Daniel Nichols on ethnodox, converts and Greek CatholicsLargely true about ethnic vs convert.
Generally I like ethnic better.
The convert approach to fasting is off-putting. Spiritual pride, or a hobby/boutique religion for well-off folk who can afford to shop at Whole Foods (Whole Paycheck) or at least, like the old-school ethnics, are good cooks.
My impression is in practice the ethnics balance their church’s impossibly strict rule with ‘economy’, sort of like dispensations in the Roman Rite but less formal. (They’re not all scrupulous/Ned Flandersy with their parish priest like the convertodox and their ‘spiritual father’, playing monk.) So the fish and mac and cheese in Lent aren’t a big deal to people born into it.
I didn’t know that most of the OCA’s bishops are converts. Nice church: Slavs, Ruthenians, who were pushed out of the Greek Catholic Church 100 years ago for no good reason (the Roman Rite bishops didn’t want married priests in the US), going under their Russian cousins. Still very ‘Catholicky’ (a good thing) like Johnstown but non-
Novus Ordo thanks to their isolation and with that grassroots conservatism that’s good about the Eastern churches.
I’ve never met a Greek Catholic, ethnic or convert (born Roman Riter), who was fanatical about the fasts, which in their church are really the modern Roman Catholic rules (not a putdown, just an observation). The high-church non-latinized minority (almost always converts) including the
OicwRs may do the Orthodox rules but again they’re a minority of Greek Catholics.
My impression: a really holy person who happens to do all the fasts doesn’t talk about it.
The church can lower the bar on fasts.

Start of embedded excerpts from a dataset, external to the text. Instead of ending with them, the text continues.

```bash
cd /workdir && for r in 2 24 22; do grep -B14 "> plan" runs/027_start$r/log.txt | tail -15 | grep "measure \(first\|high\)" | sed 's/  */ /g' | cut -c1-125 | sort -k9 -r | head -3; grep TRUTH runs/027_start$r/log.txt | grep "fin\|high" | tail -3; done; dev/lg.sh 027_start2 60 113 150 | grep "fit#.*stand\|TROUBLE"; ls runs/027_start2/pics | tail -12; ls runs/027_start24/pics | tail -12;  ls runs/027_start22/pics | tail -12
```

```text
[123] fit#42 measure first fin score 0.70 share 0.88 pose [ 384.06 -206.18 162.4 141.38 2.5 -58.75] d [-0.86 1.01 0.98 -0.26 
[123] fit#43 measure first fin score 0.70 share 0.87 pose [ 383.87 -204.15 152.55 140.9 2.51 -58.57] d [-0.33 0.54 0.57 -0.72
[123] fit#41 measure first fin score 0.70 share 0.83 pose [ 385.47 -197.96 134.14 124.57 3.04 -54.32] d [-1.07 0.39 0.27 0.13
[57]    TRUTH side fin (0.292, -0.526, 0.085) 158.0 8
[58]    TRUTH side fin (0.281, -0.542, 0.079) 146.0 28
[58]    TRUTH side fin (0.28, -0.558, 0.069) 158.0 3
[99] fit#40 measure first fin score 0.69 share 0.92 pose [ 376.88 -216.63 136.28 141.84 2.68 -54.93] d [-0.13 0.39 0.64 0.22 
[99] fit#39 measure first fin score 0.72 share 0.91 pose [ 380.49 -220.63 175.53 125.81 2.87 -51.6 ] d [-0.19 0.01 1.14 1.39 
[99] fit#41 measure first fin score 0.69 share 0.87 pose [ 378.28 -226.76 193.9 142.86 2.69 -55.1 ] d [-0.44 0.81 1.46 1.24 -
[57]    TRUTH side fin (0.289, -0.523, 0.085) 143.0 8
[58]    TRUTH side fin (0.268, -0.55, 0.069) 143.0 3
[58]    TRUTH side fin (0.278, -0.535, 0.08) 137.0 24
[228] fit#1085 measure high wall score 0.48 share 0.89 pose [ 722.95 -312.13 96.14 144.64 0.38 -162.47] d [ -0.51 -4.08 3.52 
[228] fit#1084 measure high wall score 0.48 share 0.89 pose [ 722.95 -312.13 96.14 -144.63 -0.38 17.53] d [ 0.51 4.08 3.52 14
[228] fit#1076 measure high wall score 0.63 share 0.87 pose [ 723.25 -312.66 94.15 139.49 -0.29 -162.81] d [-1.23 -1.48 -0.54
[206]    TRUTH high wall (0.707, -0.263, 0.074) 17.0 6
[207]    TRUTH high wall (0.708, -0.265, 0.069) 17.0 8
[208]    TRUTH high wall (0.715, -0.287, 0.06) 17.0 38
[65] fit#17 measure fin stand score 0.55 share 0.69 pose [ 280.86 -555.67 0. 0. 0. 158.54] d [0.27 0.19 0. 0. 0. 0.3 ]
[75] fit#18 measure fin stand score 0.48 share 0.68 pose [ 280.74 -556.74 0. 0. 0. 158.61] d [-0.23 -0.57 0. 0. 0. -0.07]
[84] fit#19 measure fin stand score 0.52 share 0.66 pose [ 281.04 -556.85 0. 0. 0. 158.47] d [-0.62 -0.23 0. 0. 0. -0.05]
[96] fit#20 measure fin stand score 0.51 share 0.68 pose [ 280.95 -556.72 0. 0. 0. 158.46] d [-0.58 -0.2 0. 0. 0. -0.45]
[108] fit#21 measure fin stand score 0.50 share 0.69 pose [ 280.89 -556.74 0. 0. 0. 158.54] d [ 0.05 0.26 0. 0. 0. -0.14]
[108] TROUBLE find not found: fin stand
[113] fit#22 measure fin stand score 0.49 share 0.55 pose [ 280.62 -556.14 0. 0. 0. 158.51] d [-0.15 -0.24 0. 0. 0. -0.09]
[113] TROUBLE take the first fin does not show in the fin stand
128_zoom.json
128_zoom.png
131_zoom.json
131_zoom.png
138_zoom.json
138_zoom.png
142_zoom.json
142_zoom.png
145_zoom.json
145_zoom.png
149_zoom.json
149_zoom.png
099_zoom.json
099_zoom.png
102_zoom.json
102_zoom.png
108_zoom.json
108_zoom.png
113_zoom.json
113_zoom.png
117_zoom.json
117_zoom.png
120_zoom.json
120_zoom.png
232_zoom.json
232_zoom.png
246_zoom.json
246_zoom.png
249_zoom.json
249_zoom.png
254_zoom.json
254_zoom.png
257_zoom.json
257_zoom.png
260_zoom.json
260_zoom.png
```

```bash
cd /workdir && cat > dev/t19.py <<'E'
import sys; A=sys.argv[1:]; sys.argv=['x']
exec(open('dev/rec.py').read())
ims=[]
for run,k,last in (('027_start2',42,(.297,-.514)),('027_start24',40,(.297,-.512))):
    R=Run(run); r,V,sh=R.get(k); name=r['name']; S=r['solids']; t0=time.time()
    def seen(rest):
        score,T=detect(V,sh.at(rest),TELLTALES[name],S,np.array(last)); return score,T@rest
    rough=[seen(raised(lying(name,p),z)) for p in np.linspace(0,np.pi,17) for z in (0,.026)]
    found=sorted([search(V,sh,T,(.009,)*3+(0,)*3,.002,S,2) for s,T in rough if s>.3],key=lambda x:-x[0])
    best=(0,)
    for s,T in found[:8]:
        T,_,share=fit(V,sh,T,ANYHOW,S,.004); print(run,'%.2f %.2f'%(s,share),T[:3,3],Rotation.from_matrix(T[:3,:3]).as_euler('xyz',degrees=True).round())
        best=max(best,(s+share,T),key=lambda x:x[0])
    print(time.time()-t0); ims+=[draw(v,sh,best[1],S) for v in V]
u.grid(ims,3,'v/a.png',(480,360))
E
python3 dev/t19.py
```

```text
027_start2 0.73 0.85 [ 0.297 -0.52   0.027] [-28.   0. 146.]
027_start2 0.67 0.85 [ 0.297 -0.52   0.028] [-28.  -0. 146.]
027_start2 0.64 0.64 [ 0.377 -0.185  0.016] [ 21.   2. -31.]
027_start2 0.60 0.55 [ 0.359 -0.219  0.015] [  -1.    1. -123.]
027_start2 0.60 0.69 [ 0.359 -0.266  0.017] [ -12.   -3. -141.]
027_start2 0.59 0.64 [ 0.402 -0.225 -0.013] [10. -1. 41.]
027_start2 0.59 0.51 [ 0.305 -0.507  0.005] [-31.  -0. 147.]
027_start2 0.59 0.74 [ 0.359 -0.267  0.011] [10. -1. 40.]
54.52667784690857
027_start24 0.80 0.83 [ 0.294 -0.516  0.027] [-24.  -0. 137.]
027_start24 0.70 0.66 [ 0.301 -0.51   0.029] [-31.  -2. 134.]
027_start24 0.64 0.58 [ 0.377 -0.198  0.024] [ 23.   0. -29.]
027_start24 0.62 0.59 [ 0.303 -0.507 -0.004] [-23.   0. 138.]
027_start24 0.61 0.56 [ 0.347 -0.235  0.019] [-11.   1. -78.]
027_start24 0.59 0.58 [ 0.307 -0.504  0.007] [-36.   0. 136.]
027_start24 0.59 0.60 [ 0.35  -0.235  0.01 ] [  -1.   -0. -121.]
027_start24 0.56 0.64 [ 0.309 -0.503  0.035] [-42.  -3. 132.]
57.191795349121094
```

It’s just a rule.
Which approach is better: impossibly strict rule rarely enforced, an Eastern way that looks hypocritical to many Westerners, or changing the rule as happened to Greek Catholics? I don’t know.
There was the libs’ game at Vatican II as happened to meatless Fridays: praise a practice, then make it optional, which in practice abolished it.
My likes: high-church, non-
Novus Ordo liturgy but moderation about fasting. The Mass is for everyone; the office available to all. Super-strict fasting is something I think few are called to.
Refugee conservative (sometimes ex) Roman Riters after Vatican II have been a mainstay and lifesaver for a few Greek Catholic parishes.
IIRC at least one such parish, in the Southwest, not in the Slavic-American home base of the Northeast, has been majority born Roman Riters. I’ve been to one Southern city where the Greek Catholic parish was a conservative Catholic magnet, under a non-ethnic, Rome-trained, high-church (non-latinized) priest. Good folks.
My guess is the convertodox boomlet was a flash in the pan 20 years ago. The number-one reason the few converts switch is still marriage. The Orthodox and Greek Catholic numbers will keep going down as are the Roman Catholic real numbers (seemingly steady because of counting Mexican immigrants).
Prayer beads: older than the rosary and Christianity; the East were the first Christians to have them; no St Dominic in the Balkans or Russia so no native devotion of the rosary. Crossover where East and West meet? Sure. Rite controls what you do in church. Devotion is free.